Ruszają po przerwie - zapowiedź 9. kolejki Serie A
Dobrym znakiem jest koniec przerwy na reprezentacje, bo po wyczynach naszych kadrowiczów możemy mieć tego dość. Wracają rozgrywki klubowe, niedługo nadejdzie Liga Mistrzów, ale zanim najlepsi będą mierzyć się ze sobą, przybywa do nas Serie A. W ten weekend czeka nas sporo ciekawych spotkań, których po prostu nie wypada przegapić.
Roma – SPAL (sobota 15:00)
Postawa tych zespołów w październiku to niezła zamiana ról. Roma, która zaliczyła drobny falstart, wróciła na odpowiednie tory, jej styl gry jest coraz lepszy i ta układanka w końcu zaczyna jakoś wyglądać. Wystarczyło dać zaufanie trenerowi, któremu sporo zawdzięczają i maszyna powoli zaczęła się rozpędzać. Z racji tego, że we wtorek czeka ich spotkanie w Lidze Mistrzów z CSKA Moskwa, to na SPAL nie wyjdzie pierwszy garnitur. Najważniejsi zawodnicy będą potrzebowali czasu na przygotowanie, bo będzie to mecz z bezpośrednim przeciwnikiem o awans z grupy. Z kolei SPAL po fantastycznym początku dryfuje w stronę drugiej połowy tabeli, a ich terminarz powoli robi się coraz trudniejszy. W meczu z Romą mogą mieć ciężary, nawet jeśli ci nie wyjdą w pełni podstawowym składem.
Typ: 1
Juventus – Genoa (sobota 18:00)
Na ten mecz oczy zwrócą sympatycy futbolu w całej Polsce. Genoę czeka w tym momencie poważny sprawdzian, bo mecz z najwyżej notowanym zespołem w lidze może dać im dodatkowego kopa.
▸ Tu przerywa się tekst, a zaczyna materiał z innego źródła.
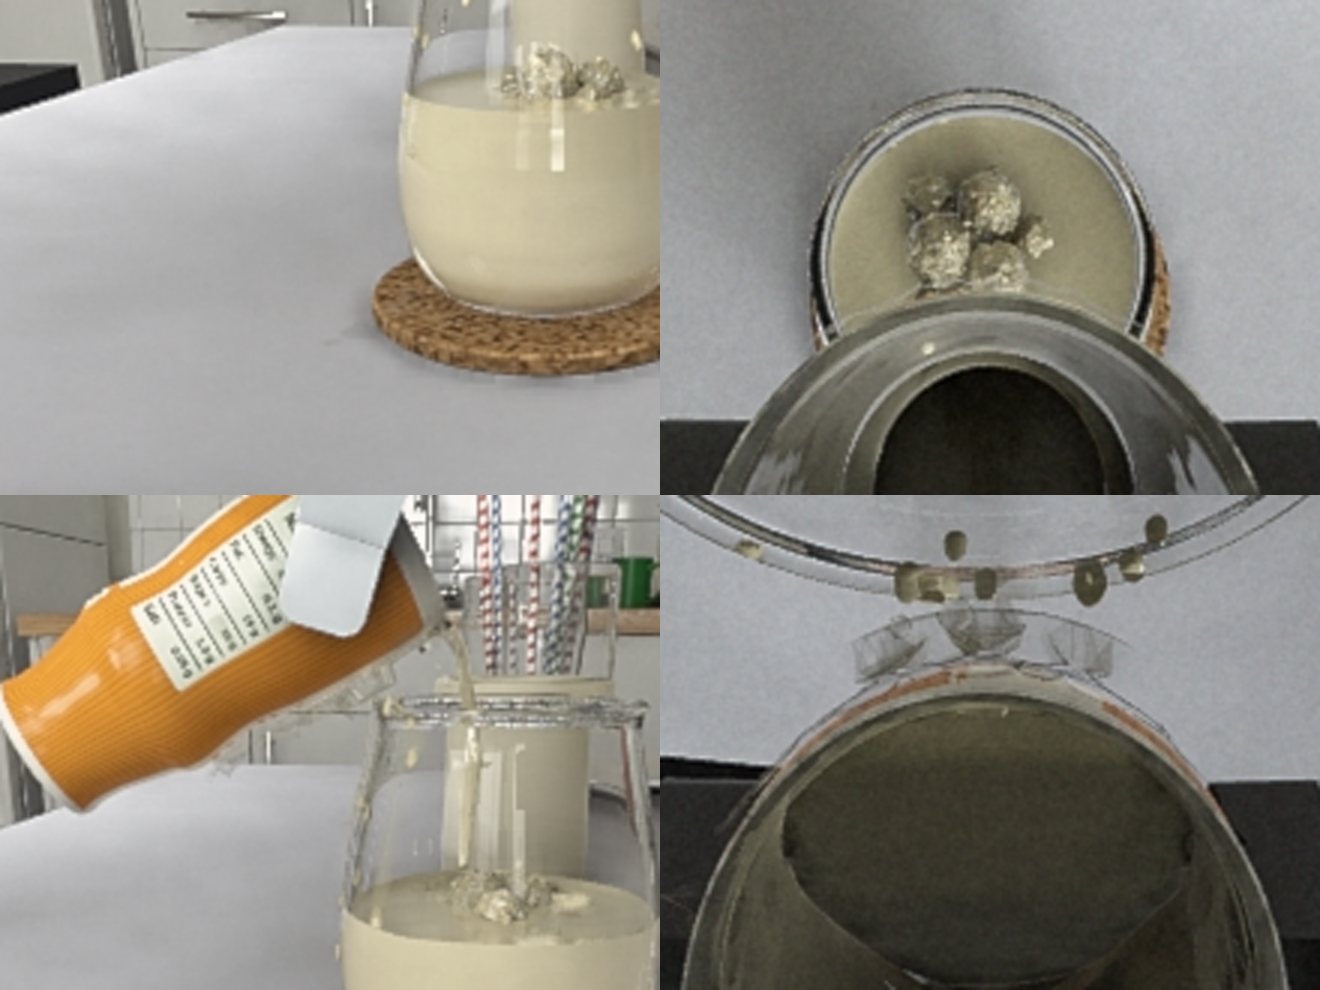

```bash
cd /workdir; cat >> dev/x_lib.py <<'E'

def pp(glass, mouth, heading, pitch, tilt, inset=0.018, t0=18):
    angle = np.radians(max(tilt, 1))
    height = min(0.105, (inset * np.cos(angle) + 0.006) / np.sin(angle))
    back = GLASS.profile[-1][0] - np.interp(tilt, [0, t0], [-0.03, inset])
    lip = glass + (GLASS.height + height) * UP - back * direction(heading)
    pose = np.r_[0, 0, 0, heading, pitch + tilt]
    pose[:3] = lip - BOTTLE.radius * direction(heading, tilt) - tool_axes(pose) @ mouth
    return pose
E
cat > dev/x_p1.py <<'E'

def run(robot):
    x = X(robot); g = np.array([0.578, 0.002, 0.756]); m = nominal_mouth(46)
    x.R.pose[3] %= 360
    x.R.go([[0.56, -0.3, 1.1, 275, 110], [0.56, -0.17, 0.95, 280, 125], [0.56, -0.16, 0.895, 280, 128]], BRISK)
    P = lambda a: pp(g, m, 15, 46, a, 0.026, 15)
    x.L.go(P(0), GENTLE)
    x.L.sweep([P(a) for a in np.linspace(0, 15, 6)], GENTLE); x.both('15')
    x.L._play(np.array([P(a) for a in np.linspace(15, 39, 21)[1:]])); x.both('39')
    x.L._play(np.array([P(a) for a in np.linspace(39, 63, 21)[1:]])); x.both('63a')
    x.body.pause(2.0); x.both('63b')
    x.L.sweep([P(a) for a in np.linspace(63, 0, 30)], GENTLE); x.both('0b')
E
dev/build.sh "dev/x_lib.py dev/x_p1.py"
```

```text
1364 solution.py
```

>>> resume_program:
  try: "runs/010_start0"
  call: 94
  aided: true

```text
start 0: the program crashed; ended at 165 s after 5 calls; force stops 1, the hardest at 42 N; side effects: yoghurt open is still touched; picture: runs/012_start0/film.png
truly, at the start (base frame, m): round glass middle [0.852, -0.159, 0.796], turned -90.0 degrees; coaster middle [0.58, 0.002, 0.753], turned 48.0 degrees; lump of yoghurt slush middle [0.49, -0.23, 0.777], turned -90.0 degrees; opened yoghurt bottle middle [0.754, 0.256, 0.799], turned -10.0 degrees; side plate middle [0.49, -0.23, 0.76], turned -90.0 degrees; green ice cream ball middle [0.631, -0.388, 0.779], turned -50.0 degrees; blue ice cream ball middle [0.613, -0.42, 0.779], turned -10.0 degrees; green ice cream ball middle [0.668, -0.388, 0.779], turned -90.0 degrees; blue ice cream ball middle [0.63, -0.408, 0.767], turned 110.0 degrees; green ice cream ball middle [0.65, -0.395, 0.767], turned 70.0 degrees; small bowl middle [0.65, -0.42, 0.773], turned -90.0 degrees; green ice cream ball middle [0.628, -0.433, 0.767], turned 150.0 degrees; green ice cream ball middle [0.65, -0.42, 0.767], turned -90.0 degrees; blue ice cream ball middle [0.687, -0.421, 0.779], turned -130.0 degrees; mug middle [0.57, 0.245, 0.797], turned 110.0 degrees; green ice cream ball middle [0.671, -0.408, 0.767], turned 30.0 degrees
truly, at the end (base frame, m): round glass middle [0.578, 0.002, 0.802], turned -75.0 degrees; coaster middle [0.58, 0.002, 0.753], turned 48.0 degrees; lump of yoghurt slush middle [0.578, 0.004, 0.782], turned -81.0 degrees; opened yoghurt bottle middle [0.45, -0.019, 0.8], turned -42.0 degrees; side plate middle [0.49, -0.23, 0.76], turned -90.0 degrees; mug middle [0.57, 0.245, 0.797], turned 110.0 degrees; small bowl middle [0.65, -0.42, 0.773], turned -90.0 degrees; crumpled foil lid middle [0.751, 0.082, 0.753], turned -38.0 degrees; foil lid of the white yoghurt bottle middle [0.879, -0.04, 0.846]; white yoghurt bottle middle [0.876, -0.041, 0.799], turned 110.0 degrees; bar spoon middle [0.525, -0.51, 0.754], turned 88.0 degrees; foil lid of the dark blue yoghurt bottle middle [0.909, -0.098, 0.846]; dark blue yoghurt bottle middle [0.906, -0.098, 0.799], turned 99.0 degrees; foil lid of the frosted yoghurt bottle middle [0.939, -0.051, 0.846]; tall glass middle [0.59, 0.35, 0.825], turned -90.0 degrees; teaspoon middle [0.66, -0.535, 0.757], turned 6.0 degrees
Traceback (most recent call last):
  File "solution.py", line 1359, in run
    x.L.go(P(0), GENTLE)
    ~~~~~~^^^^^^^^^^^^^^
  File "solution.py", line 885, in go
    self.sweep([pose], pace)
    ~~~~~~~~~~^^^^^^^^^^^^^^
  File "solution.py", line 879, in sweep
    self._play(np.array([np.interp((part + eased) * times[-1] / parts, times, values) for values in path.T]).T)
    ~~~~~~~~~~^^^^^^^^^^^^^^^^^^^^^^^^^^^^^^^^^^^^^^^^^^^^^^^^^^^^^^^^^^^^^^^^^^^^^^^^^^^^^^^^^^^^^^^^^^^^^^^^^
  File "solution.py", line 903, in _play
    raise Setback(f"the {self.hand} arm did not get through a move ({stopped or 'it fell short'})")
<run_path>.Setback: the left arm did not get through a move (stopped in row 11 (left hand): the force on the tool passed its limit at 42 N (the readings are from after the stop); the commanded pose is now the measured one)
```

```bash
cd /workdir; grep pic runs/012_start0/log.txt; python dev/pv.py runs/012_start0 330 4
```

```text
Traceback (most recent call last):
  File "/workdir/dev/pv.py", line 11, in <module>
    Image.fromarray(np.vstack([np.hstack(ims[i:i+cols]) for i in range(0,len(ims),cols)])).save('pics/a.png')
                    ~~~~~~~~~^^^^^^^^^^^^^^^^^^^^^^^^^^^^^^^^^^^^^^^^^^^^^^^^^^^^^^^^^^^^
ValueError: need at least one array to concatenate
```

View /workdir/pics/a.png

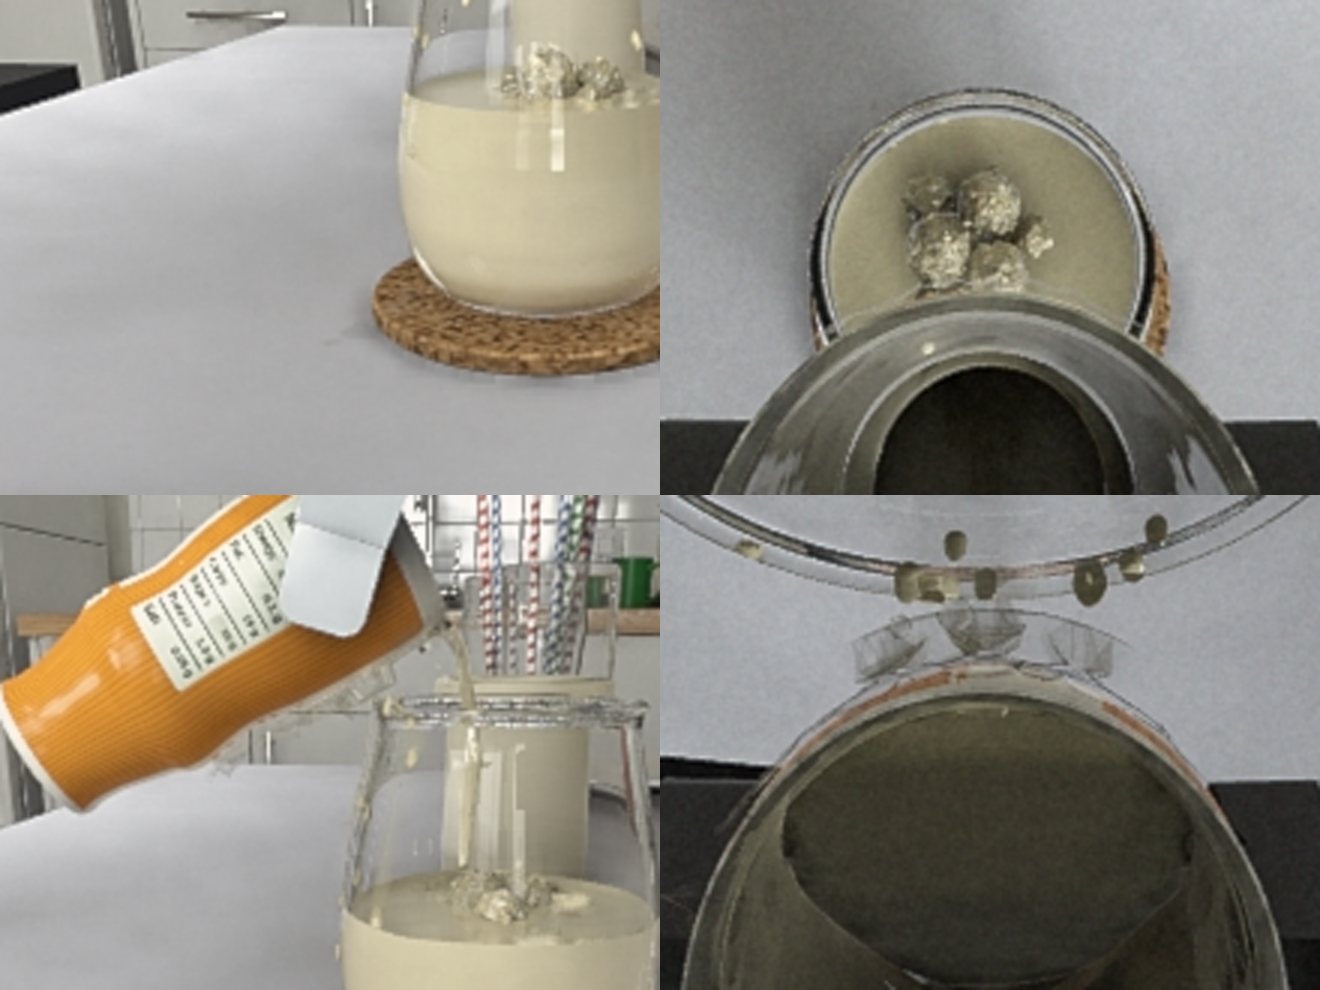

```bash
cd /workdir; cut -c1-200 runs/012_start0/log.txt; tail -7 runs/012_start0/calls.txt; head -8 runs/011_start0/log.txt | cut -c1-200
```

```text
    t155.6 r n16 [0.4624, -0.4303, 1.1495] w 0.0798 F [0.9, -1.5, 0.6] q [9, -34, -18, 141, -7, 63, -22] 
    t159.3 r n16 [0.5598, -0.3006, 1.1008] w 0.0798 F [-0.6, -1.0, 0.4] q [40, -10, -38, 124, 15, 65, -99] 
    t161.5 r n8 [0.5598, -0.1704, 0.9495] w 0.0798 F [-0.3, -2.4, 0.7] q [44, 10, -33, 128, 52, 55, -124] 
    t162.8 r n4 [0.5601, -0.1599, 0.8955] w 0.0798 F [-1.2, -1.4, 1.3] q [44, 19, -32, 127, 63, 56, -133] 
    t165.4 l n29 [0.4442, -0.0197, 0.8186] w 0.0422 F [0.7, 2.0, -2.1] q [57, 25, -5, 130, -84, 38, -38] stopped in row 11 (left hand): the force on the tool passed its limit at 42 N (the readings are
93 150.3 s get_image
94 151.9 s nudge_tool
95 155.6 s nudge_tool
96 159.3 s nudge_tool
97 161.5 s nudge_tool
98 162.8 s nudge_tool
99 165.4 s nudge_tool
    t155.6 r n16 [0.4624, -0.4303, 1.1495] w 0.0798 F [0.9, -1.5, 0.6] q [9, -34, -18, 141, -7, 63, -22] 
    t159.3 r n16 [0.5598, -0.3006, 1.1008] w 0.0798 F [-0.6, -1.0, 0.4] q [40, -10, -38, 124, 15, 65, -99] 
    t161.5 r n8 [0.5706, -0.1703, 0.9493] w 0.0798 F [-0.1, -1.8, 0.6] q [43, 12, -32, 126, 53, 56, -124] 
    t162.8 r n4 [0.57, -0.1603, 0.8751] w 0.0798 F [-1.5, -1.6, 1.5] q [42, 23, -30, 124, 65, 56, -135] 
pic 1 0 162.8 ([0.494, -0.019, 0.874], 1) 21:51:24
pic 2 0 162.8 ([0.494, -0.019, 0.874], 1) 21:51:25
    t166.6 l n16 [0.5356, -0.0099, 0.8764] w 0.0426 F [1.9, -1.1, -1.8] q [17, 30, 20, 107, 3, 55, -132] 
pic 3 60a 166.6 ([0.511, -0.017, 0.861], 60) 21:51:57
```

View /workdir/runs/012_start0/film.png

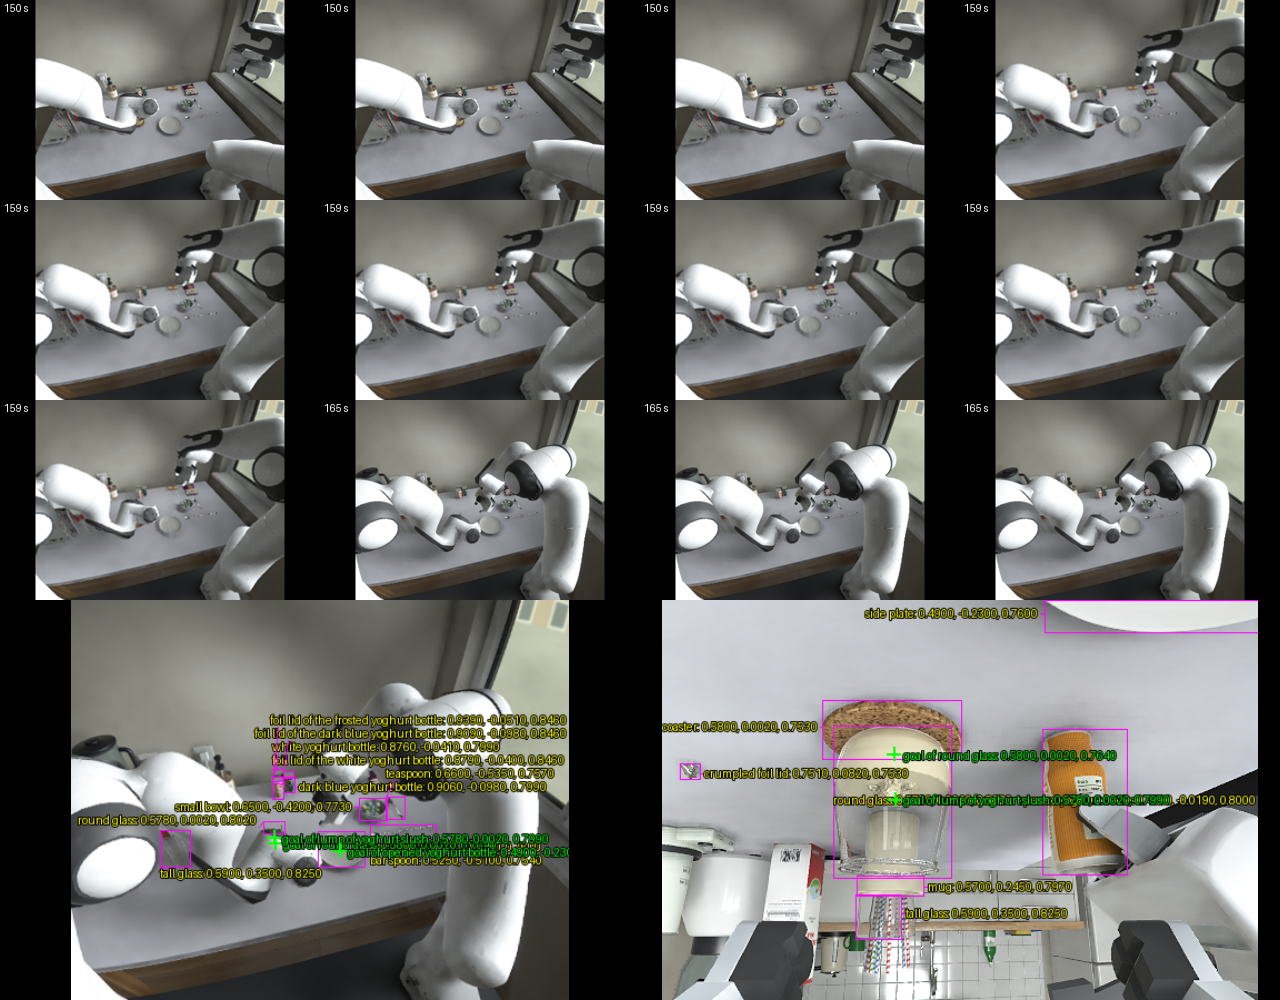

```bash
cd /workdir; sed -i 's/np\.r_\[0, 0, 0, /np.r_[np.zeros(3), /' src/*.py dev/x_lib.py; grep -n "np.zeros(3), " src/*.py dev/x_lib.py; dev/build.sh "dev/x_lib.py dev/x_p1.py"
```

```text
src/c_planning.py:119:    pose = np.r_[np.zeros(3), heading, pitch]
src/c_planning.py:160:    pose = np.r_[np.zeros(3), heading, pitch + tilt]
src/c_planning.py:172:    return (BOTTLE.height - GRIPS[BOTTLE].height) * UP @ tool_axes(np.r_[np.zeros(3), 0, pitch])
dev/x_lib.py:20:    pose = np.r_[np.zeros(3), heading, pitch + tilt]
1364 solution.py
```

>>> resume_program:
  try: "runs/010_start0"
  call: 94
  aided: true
Pod przywództwem nowego trenera mogą mieć również dodatkową motywację. A poza tym…
Piątek’s on fire
Your defence is terrified
Said Piątek’s on fire
Your defence is terrified
Piątek’s on fire
Your defence is terrified
Piątek’s on fire
(C'mon)
Na, Na, Na, Na, Na, Na, Na, Na, Na, Na, Na, Na
Na, Na, Na, Na, Na, Na, Na, Na, Na, Na, Na, Na
Na, Na, Na, Na, Na, Na, Na, Na, Na, Na, Na, Na
Na, Na, Na, Na, Na, Na, Na, Na, Na, Na, Na, Na!
Każdy powtarza, że w końcu kiedyś musi się zaciąć, bo to nie jest normalne, żeby strzelać z taką częstotliwością. Niby takim rywalem ma być Juventus, który w końcu chce zakończyć ten festiwal dobroci i lekko przystopować z tą Piątkomanią. Wygrać, to zapewne wygra Juve, bo spotkanie z trzecią najgorszą defensywą ligi nie może mieć innego końca, ale to Piątkowi będziemy patrzyć na nogi. Czy uda mu się po raz kolejny ukąsić rywala?
Typ: 1
Udinese – Napoli (sobota 20:30)
Piotr Zieliński w kadrze czuje się słabo, więc akurat wraca do Włoch, żeby pokazać po raz kolejny pełnię swoich umiejętności. Wyjazd na Friuli powinien mu na to pozwolić. W sobotnim hicie neapolitańczycy będą chcieli wywieźć z Udine pełną pulę i przodować w walce na drugim biegunie tabeli. Mają wystarczającą przewagę i będą chcieli wykorzystać słabszą ostatnio formę podopiecznych Julio Velazqueza. Inna sprawa, że Udinese miało ostatnio ciężki terminarz i te porażki nie były dziełem przypadku. Z tego powodu Napoli raczej nie będzie mieć problemów z przywiezieniem kompletu punktów.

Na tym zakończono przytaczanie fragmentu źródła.